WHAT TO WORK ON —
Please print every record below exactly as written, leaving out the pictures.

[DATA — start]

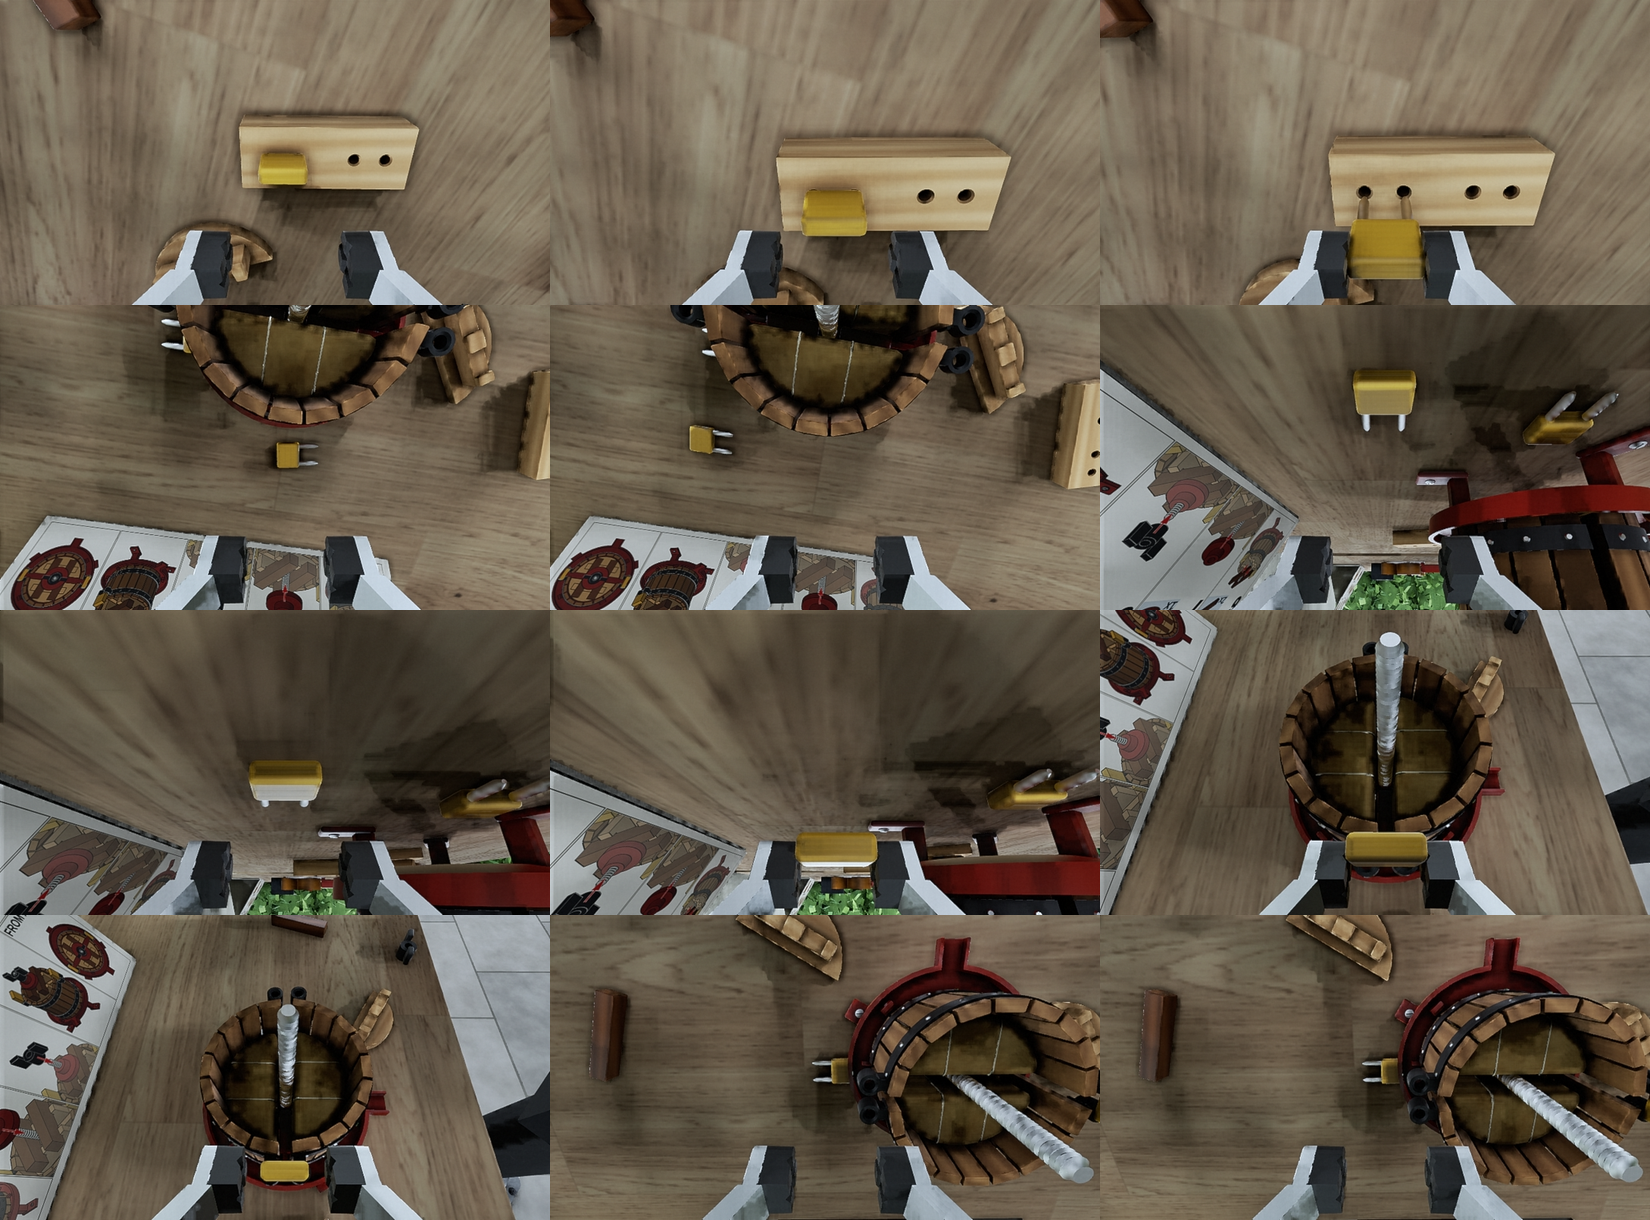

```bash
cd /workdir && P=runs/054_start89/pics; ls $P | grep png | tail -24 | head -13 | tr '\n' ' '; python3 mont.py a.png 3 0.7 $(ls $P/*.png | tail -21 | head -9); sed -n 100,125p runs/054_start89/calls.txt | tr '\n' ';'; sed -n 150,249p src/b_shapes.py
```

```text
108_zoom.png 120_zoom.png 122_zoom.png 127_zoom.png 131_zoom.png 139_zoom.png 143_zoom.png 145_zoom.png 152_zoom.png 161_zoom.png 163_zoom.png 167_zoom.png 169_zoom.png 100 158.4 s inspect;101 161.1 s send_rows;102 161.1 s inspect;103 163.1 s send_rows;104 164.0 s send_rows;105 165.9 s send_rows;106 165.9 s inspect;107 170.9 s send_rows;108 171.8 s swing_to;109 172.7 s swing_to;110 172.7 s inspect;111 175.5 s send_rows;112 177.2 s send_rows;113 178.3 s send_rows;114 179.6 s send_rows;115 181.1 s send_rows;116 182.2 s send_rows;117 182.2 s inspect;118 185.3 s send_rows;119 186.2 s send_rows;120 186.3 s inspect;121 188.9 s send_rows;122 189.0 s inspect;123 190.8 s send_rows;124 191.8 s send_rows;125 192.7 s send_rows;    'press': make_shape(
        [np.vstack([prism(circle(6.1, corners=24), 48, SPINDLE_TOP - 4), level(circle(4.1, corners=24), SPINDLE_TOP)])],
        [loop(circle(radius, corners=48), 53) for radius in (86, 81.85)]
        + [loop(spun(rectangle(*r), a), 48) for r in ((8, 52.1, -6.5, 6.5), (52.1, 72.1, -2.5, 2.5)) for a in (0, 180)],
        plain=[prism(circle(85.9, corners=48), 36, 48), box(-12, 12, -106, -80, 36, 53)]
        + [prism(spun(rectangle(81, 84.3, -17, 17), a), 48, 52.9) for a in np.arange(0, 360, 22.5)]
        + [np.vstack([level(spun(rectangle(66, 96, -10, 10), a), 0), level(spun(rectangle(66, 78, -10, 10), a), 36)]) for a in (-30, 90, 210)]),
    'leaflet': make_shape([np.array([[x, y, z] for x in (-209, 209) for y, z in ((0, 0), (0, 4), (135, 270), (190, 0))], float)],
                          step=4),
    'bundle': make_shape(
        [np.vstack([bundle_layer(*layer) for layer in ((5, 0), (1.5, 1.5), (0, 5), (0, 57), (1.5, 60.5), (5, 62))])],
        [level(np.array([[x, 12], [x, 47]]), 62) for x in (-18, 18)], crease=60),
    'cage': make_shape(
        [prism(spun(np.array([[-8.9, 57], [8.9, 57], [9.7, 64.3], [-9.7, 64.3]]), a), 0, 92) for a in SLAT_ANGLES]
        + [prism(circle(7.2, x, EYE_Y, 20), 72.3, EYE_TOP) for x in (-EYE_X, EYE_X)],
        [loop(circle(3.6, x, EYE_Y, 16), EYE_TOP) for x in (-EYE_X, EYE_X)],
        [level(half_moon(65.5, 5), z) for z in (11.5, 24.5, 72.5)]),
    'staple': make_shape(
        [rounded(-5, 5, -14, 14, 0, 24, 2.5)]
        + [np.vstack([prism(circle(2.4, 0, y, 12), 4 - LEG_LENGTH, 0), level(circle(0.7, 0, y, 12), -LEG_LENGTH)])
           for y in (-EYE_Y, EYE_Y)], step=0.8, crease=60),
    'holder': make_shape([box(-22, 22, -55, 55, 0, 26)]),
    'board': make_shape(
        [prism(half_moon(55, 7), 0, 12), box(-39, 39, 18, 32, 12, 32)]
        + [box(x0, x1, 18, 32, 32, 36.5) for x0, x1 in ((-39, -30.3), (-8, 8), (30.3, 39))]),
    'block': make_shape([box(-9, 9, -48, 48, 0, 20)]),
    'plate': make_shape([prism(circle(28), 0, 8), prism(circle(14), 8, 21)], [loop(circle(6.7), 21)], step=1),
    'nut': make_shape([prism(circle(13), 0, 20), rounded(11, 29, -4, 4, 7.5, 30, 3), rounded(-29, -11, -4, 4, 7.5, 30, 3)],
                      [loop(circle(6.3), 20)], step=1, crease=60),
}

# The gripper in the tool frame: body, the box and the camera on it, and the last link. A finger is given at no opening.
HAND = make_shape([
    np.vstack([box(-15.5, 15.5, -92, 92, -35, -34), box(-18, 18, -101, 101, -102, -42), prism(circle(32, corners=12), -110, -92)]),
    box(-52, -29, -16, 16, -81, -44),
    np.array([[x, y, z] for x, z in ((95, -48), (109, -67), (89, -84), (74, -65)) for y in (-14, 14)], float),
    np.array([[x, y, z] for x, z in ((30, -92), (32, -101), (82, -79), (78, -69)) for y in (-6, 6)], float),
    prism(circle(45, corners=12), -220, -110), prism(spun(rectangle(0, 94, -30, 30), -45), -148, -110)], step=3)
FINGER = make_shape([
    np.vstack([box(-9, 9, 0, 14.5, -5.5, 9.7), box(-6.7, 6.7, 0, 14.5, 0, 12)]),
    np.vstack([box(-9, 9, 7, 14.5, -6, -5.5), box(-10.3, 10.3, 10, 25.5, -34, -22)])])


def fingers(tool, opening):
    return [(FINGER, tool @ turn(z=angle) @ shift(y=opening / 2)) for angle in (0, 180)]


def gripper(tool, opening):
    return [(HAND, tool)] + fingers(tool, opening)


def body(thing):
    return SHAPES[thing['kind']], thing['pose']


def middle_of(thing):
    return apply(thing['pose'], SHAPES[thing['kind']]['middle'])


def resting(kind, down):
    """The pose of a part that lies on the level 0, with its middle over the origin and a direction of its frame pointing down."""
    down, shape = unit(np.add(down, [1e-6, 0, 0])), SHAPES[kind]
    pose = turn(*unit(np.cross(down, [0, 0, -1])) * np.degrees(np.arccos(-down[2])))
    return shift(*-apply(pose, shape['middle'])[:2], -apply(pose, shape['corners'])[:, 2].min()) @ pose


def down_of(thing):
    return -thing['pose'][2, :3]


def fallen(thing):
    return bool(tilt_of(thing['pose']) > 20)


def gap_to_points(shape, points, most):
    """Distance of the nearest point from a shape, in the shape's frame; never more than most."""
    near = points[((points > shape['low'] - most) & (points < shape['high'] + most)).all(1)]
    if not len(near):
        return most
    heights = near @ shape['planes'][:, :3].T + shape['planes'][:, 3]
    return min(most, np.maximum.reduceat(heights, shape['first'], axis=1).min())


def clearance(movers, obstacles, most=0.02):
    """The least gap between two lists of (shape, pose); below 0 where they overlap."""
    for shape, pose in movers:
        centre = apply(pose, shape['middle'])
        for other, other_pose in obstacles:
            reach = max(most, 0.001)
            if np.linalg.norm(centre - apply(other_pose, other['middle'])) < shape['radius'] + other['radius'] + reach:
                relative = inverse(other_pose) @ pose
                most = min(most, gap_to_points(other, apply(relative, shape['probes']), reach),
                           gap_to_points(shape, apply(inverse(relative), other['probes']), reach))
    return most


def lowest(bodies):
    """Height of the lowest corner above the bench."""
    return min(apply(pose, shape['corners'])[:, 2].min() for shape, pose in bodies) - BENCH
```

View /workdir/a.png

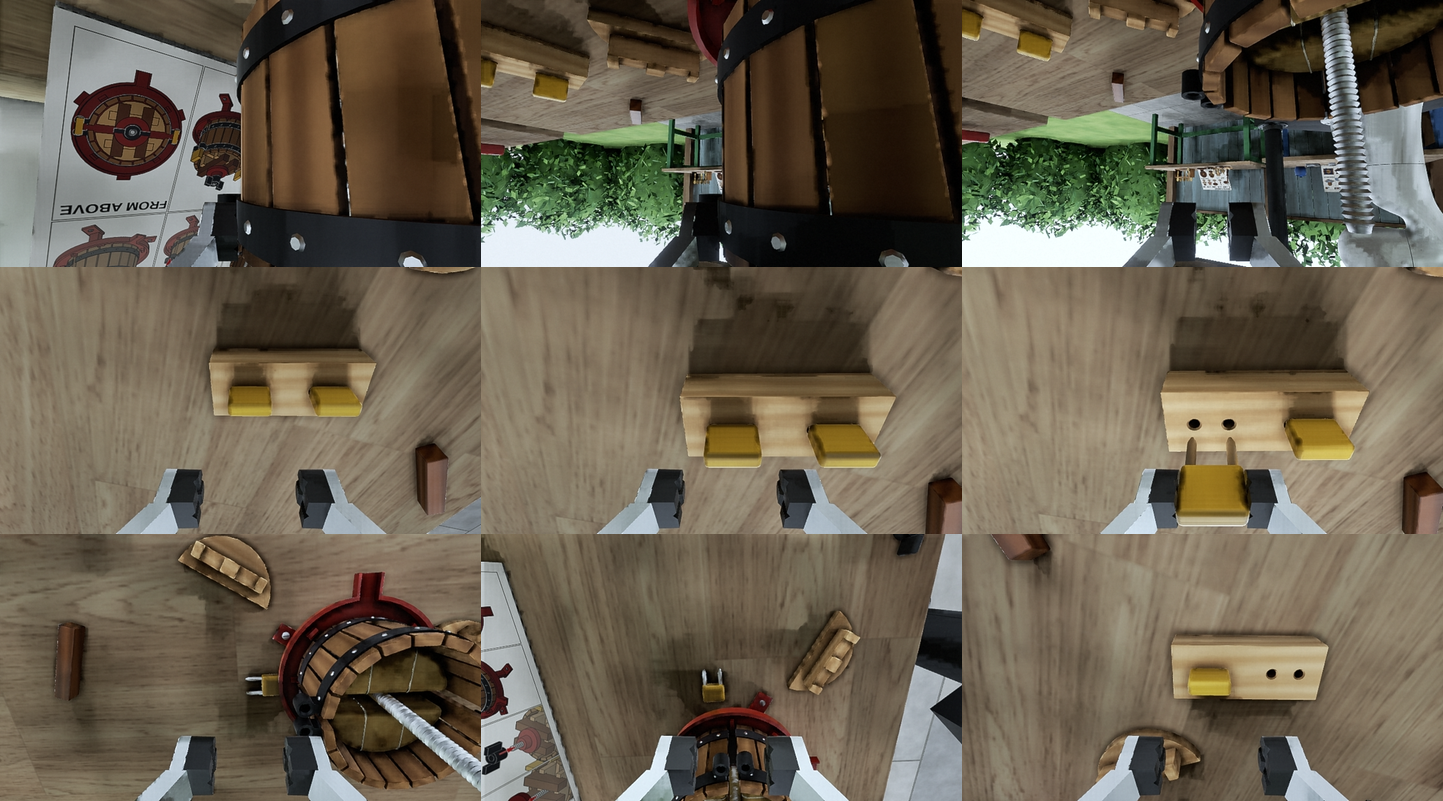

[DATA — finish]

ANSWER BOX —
```bash
cd /workdir && P=runs/054_start89/pics; ls $P | grep png | tail -24 | head -13 | tr '\n' ' '; python3 mont.py a.png 3 0.7 $(ls $P/*.png | tail -21 | head -9); sed -n 100,125p runs/054_start89/calls.txt | tr '\n' ';'; sed -n 150,249p src/b_shapes.py
```

```text
108_zoom.png 120_zoom.png 122_zoom.png 127_zoom.png 131_zoom.png 139_zoom.png 143_zoom.png 145_zoom.png 152_zoom.png 161_zoom.png 163_zoom.png 167_zoom.png 169_zoom.png 100 158.4 s inspect;101 161.1 s send_rows;102 161.1 s inspect;103 163.1 s send_rows;104 164.0 s send_rows;105 165.9 s send_rows;106 165.9 s inspect;107 170.9 s send_rows;108 171.8 s swing_to;109 172.7 s swing_to;110 172.7 s inspect;111 175.5 s send_rows;112 177.2 s send_rows;113 178.3 s send_rows;114 179.6 s send_rows;115 181.1 s send_rows;116 182.2 s send_rows;117 182.2 s inspect;118 185.3 s send_rows;119 186.2 s send_rows;120 186.3 s inspect;121 188.9 s send_rows;122 189.0 s inspect;123 190.8 s send_rows;124 191.8 s send_rows;125 192.7 s send_rows;    'press': make_shape(
        [np.vstack([prism(circle(6.1, corners=24), 48, SPINDLE_TOP - 4), level(circle(4.1, corners=24), SPINDLE_TOP)])],
        [loop(circle(radius, corners=48), 53) for radius in (86, 81.85)]
        + [loop(spun(rectangle(*r), a), 48) for r in ((8, 52.1, -6.5, 6.5), (52.1, 72.1, -2.5, 2.5)) for a in (0, 180)],
        plain=[prism(circle(85.9, corners=48), 36, 48), box(-12, 12, -106, -80, 36, 53)]
        + [prism(spun(rectangle(81, 84.3, -17, 17), a), 48, 52.9) for a in np.arange(0, 360, 22.5)]
        + [np.vstack([level(spun(rectangle(66, 96, -10, 10), a), 0), level(spun(rectangle(66, 78, -10, 10), a), 36)]) for a in (-30, 90, 210)]),
    'leaflet': make_shape([np.array([[x, y, z] for x in (-209, 209) for y, z in ((0, 0), (0, 4), (135, 270), (190, 0))], float)],
                          step=4),
    'bundle': make_shape(
        [np.vstack([bundle_layer(*layer) for layer in ((5, 0), (1.5, 1.5), (0, 5), (0, 57), (1.5, 60.5), (5, 62))])],
        [level(np.array([[x, 12], [x, 47]]), 62) for x in (-18, 18)], crease=60),
    'cage': make_shape(
        [prism(spun(np.array([[-8.9, 57], [8.9, 57], [9.7, 64.3], [-9.7, 64.3]]), a), 0, 92) for a in SLAT_ANGLES]
        + [prism(circle(7.2, x, EYE_Y, 20), 72.3, EYE_TOP) for x in (-EYE_X, EYE_X)],
        [loop(circle(3.6, x, EYE_Y, 16), EYE_TOP) for x in (-EYE_X, EYE_X)],
        [level(half_moon(65.5, 5), z) for z in (11.5, 24.5, 72.5)]),
    'staple': make_shape(
        [rounded(-5, 5, -14, 14, 0, 24, 2.5)]
        + [np.vstack([prism(circle(2.4, 0, y, 12), 4 - LEG_LENGTH, 0), level(circle(0.7, 0, y, 12), -LEG_LENGTH)])
           for y in (-EYE_Y, EYE_Y)], step=0.8, crease=60),
    'holder': make_shape([box(-22, 22, -55, 55, 0, 26)]),
    'board': make_shape(
        [prism(half_moon(55, 7), 0, 12), box(-39, 39, 18, 32, 12, 32)]
        + [box(x0, x1, 18, 32, 32, 36.5) for x0, x1 in ((-39, -30.3), (-8, 8), (30.3, 39))]),
    'block': make_shape([box(-9, 9, -48, 48, 0, 20)]),
    'plate': make_shape([prism(circle(28), 0, 8), prism(circle(14), 8, 21)], [loop(circle(6.7), 21)], step=1),
    'nut': make_shape([prism(circle(13), 0, 20), rounded(11, 29, -4, 4, 7.5, 30, 3), rounded(-29, -11, -4, 4, 7.5, 30, 3)],
                      [loop(circle(6.3), 20)], step=1, crease=60),
}

# The gripper in the tool frame: body, the box and the camera on it, and the last link. A finger is given at no opening.
HAND = make_shape([
    np.vstack([box(-15.5, 15.5, -92, 92, -35, -34), box(-18, 18, -101, 101, -102, -42), prism(circle(32, corners=12), -110, -92)]),
    box(-52, -29, -16, 16, -81, -44),
    np.array([[x, y, z] for x, z in ((95, -48), (109, -67), (89, -84), (74, -65)) for y in (-14, 14)], float),
    np.array([[x, y, z] for x, z in ((30, -92), (32, -101), (82, -79), (78, -69)) for y in (-6, 6)], float),
    prism(circle(45, corners=12), -220, -110), prism(spun(rectangle(0, 94, -30, 30), -45), -148, -110)], step=3)
FINGER = make_shape([
    np.vstack([box(-9, 9, 0, 14.5, -5.5, 9.7), box(-6.7, 6.7, 0, 14.5, 0, 12)]),
    np.vstack([box(-9, 9, 7, 14.5, -6, -5.5), box(-10.3, 10.3, 10, 25.5, -34, -22)])])


def fingers(tool, opening):
    return [(FINGER, tool @ turn(z=angle) @ shift(y=opening / 2)) for angle in (0, 180)]


def gripper(tool, opening):
    return [(HAND, tool)] + fingers(tool, opening)


def body(thing):
    return SHAPES[thing['kind']], thing['pose']


def middle_of(thing):
    return apply(thing['pose'], SHAPES[thing['kind']]['middle'])


def resting(kind, down):
    """The pose of a part that lies on the level 0, with its middle over the origin and a direction of its frame pointing down."""
    down, shape = unit(np.add(down, [1e-6, 0, 0])), SHAPES[kind]
    pose = turn(*unit(np.cross(down, [0, 0, -1])) * np.degrees(np.arccos(-down[2])))
    return shift(*-apply(pose, shape['middle'])[:2], -apply(pose, shape['corners'])[:, 2].min()) @ pose


def down_of(thing):
    return -thing['pose'][2, :3]


def fallen(thing):
    return bool(tilt_of(thing['pose']) > 20)


def gap_to_points(shape, points, most):
    """Distance of the nearest point from a shape, in the shape's frame; never more than most."""
    near = points[((points > shape['low'] - most) & (points < shape['high'] + most)).all(1)]
    if not len(near):
        return most
    heights = near @ shape['planes'][:, :3].T + shape['planes'][:, 3]
    return min(most, np.maximum.reduceat(heights, shape['first'], axis=1).min())


def clearance(movers, obstacles, most=0.02):
    """The least gap between two lists of (shape, pose); below 0 where they overlap."""
    for shape, pose in movers:
        centre = apply(pose, shape['middle'])
        for other, other_pose in obstacles:
            reach = max(most, 0.001)
            if np.linalg.norm(centre - apply(other_pose, other['middle'])) < shape['radius'] + other['radius'] + reach:
                relative = inverse(other_pose) @ pose
                most = min(most, gap_to_points(other, apply(relative, shape['probes']), reach),
                           gap_to_points(shape, apply(inverse(relative), other['probes']), reach))
    return most


def lowest(bodies):
    """Height of the lowest corner above the bench."""
    return min(apply(pose, shape['corners'])[:, 2].min() for shape, pose in bodies) - BENCH
```

View /workdir/a.png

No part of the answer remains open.